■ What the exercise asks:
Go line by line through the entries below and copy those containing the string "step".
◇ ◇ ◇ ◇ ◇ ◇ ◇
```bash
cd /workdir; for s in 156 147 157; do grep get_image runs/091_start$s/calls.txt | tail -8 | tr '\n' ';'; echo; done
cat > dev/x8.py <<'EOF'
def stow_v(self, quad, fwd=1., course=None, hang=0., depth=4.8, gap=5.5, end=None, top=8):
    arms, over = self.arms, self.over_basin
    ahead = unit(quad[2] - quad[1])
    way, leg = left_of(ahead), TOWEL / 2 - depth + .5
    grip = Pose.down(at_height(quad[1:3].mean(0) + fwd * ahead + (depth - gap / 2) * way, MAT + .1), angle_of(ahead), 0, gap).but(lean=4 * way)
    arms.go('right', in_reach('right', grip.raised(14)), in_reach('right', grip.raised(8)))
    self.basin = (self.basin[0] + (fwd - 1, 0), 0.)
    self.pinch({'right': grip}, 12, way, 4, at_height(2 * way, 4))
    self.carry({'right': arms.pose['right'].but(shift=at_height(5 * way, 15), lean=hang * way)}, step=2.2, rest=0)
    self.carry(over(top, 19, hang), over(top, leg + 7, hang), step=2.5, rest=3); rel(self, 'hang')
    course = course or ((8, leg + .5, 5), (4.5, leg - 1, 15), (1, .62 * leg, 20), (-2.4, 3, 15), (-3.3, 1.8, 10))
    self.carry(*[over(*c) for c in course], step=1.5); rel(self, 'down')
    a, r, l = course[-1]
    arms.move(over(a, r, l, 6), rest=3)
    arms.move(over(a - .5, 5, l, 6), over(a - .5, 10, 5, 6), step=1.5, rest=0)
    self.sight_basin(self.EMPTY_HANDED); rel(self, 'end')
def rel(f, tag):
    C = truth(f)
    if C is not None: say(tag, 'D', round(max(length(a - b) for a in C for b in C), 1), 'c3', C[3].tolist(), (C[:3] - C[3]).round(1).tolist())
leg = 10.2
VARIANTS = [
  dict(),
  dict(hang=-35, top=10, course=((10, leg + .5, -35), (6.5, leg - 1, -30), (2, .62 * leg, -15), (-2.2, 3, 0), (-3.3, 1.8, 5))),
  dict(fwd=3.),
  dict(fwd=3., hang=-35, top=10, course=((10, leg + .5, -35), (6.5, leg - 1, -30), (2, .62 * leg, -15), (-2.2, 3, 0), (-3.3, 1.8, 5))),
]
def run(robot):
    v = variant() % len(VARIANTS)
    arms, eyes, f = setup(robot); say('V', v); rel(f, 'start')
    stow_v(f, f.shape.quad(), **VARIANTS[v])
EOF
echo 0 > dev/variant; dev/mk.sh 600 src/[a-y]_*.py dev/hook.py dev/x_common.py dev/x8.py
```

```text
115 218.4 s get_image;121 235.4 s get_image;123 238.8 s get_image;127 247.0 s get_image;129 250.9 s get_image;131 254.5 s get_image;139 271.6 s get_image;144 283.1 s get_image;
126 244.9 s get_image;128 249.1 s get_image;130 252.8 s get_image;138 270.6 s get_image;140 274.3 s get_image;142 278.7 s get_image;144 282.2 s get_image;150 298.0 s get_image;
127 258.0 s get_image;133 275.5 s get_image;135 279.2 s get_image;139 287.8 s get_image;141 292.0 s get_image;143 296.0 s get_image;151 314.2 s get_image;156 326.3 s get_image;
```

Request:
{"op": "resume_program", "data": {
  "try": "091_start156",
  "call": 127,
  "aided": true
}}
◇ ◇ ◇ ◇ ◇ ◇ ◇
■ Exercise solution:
    self.carry({'right': arms.pose['right'].but(shift=at_height(5 * way, 15), lean=hang * way)}, step=2.2, rest=0)
    self.carry(over(top, 19, hang), over(top, leg + 7, hang), step=2.5, rest=3); rel(self, 'hang')
    self.carry(*[over(*c) for c in course], step=1.5); rel(self, 'down')
    arms.move(over(a - .5, 5, l, 6), over(a - .5, 10, 5, 6), step=1.5, rest=0)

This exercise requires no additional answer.